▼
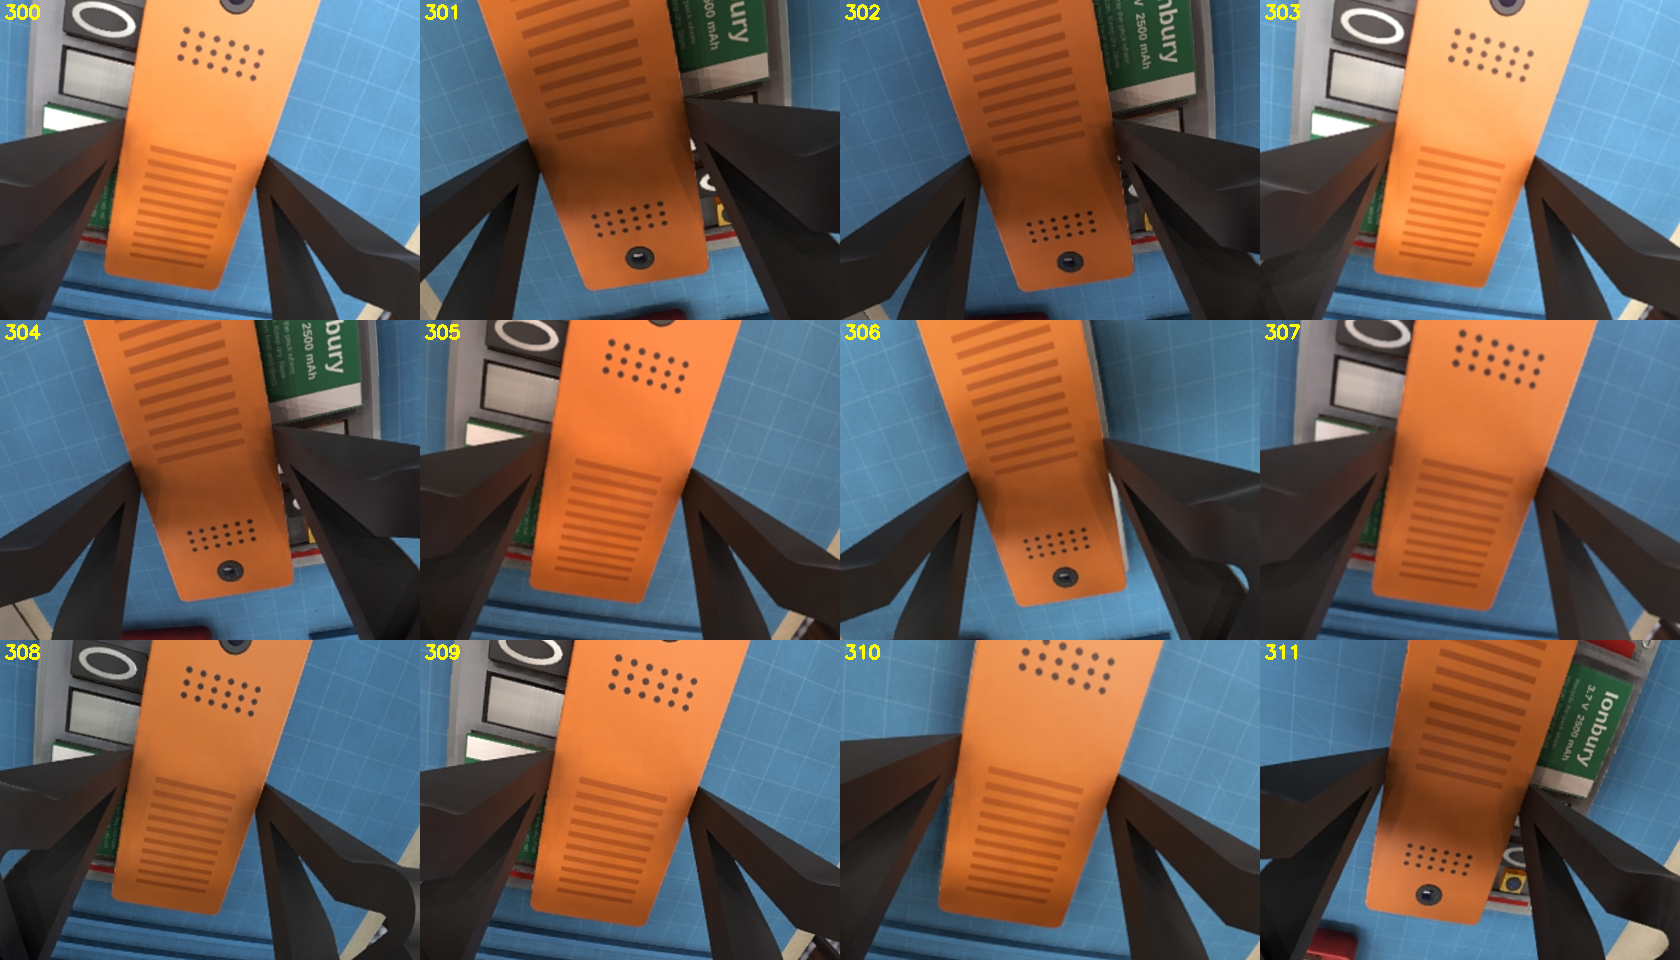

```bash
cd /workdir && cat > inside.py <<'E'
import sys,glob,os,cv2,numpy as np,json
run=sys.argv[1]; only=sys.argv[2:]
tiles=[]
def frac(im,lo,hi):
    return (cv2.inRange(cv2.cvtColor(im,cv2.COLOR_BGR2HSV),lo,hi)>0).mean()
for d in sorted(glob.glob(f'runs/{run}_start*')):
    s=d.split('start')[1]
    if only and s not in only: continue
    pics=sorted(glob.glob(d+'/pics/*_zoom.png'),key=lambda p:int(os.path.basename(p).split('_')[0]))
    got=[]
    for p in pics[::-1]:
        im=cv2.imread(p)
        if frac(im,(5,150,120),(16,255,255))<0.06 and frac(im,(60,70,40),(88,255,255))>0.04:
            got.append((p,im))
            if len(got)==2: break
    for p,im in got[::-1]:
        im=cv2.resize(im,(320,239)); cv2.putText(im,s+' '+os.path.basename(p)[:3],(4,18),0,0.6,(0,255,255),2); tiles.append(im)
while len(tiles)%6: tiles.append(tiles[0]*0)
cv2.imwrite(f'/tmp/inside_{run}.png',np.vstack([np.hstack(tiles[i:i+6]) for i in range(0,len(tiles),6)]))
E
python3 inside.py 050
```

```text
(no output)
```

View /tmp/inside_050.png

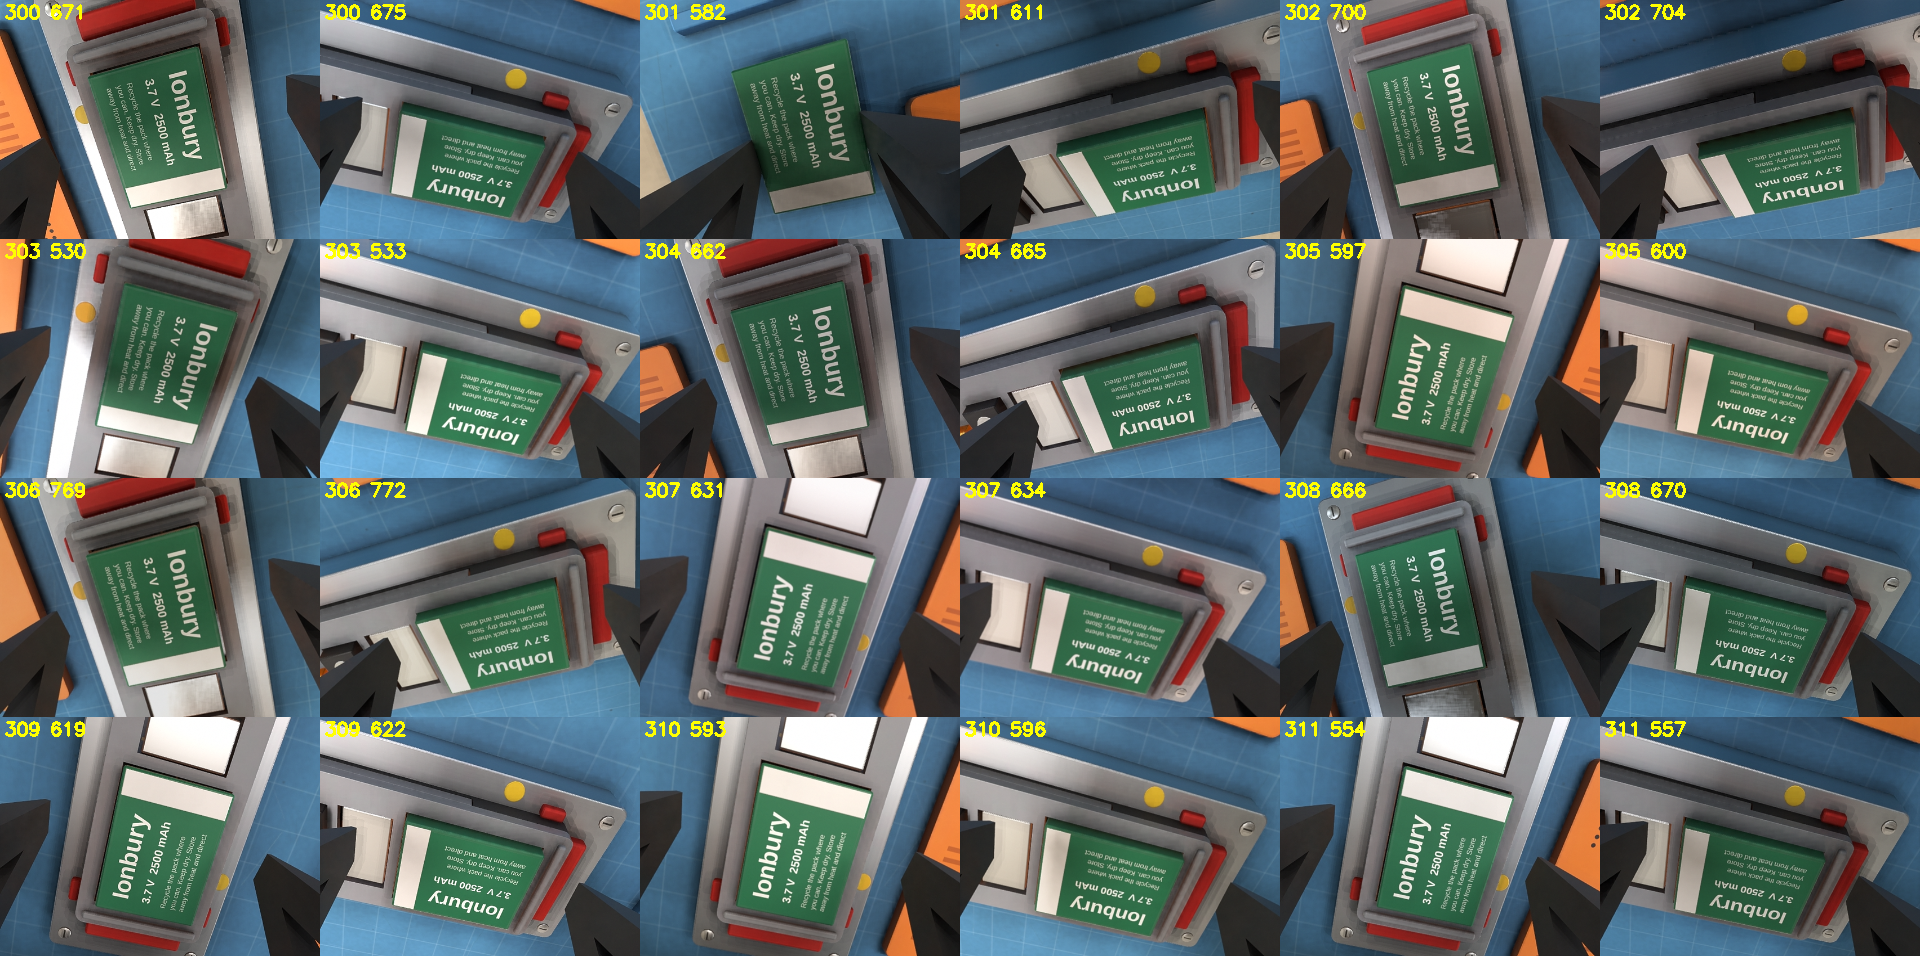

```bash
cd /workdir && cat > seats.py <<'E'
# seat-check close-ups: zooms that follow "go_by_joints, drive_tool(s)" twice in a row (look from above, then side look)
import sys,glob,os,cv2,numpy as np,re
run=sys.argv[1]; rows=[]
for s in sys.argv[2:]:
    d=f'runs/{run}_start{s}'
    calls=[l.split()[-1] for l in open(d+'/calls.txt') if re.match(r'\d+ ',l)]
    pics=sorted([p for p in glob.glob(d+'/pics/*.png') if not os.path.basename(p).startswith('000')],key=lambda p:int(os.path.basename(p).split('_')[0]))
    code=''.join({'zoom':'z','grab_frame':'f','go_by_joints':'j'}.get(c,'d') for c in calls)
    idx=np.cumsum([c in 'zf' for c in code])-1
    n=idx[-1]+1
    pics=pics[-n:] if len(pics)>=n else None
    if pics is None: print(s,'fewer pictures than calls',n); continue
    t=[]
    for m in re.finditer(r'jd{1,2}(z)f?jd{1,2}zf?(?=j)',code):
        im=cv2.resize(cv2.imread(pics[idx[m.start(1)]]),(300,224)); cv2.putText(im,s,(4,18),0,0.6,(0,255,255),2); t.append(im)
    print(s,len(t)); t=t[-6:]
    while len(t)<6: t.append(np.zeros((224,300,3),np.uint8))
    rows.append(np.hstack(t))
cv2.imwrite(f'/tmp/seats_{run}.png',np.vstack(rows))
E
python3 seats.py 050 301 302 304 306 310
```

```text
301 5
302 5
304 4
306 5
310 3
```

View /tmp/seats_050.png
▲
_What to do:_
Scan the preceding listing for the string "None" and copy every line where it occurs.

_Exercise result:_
    pics=pics[-n:] if len(pics)>=n else None
    if pics is None: print(s,'fewer pictures than calls',n); continue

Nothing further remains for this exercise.